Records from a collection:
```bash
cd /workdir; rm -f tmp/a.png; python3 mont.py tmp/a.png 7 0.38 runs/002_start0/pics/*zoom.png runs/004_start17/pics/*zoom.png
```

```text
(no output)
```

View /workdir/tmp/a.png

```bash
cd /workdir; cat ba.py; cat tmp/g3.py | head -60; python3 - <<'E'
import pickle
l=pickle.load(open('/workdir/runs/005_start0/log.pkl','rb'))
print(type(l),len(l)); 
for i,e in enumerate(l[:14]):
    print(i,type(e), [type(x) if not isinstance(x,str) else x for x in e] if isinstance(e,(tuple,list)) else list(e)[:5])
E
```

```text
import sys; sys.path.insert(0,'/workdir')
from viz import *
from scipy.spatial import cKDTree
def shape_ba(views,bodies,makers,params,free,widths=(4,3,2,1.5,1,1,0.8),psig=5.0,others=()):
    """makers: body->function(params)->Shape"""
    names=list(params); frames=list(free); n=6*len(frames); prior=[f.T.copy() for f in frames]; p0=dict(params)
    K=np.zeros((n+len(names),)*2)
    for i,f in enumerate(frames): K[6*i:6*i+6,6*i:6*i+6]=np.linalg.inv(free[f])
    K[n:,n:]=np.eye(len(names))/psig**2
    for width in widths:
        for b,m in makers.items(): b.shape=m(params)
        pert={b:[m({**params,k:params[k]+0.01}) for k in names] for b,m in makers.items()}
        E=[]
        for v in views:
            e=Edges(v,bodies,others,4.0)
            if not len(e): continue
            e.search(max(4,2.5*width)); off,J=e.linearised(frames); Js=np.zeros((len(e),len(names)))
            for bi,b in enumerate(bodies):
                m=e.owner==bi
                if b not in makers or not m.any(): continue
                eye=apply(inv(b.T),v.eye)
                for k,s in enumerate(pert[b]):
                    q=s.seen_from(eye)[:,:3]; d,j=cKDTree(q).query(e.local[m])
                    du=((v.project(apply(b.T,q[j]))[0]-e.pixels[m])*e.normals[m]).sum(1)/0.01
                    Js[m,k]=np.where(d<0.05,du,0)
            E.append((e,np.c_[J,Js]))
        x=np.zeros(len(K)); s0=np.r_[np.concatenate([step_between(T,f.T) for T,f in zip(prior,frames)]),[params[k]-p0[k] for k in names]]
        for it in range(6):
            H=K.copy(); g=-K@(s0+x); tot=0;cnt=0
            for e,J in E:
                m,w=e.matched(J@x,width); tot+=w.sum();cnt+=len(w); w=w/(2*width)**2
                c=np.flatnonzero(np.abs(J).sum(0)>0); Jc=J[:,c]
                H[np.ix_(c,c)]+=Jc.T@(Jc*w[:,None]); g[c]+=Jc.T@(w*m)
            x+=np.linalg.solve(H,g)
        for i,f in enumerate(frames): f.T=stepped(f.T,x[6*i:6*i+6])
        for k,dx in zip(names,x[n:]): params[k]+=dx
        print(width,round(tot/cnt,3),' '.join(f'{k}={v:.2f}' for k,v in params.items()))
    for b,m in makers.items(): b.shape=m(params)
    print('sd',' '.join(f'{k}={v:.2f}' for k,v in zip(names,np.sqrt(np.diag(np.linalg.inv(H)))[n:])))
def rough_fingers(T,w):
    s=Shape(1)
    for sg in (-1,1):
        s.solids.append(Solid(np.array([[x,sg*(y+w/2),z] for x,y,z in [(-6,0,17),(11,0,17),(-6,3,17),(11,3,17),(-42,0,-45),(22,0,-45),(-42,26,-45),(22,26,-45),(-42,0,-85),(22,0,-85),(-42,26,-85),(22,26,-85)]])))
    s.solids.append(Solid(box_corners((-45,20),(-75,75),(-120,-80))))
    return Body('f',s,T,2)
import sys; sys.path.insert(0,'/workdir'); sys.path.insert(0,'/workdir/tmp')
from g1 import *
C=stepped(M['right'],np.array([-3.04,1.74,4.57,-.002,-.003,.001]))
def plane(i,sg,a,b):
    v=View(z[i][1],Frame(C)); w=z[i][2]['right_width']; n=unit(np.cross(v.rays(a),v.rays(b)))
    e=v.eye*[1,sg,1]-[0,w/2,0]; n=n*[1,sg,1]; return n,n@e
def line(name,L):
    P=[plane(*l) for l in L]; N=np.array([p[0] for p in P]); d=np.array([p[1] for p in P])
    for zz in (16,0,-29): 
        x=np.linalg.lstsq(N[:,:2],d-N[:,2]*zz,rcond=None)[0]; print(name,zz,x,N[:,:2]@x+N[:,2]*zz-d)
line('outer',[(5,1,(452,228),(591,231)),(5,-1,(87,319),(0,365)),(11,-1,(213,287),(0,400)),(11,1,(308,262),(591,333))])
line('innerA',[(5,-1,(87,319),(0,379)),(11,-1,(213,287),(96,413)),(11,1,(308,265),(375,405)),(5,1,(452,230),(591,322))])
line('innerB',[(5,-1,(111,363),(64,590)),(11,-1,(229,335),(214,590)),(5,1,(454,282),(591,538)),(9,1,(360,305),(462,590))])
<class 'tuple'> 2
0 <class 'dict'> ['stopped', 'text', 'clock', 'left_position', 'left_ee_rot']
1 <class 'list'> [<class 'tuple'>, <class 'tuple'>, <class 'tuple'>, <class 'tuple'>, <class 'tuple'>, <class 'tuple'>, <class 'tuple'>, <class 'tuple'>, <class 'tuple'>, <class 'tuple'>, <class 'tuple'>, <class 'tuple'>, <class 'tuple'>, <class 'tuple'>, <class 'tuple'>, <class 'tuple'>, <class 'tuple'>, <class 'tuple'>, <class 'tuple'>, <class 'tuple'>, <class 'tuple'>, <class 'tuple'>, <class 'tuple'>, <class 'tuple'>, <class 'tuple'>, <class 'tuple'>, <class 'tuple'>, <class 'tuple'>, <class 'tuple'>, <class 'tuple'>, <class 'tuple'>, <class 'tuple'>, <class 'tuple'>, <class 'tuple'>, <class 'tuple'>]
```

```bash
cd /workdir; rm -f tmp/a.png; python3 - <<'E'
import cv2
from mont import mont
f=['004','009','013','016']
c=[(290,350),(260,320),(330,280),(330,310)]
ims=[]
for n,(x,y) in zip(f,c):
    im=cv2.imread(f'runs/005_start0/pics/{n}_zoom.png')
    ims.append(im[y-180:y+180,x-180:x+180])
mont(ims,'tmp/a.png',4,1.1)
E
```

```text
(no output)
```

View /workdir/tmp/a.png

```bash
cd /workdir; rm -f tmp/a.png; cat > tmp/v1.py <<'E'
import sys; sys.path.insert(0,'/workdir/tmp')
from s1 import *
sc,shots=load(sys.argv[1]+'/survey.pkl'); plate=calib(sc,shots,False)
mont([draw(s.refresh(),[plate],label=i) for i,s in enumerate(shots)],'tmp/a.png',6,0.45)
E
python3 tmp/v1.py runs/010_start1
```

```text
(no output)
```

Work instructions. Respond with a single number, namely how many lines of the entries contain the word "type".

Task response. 2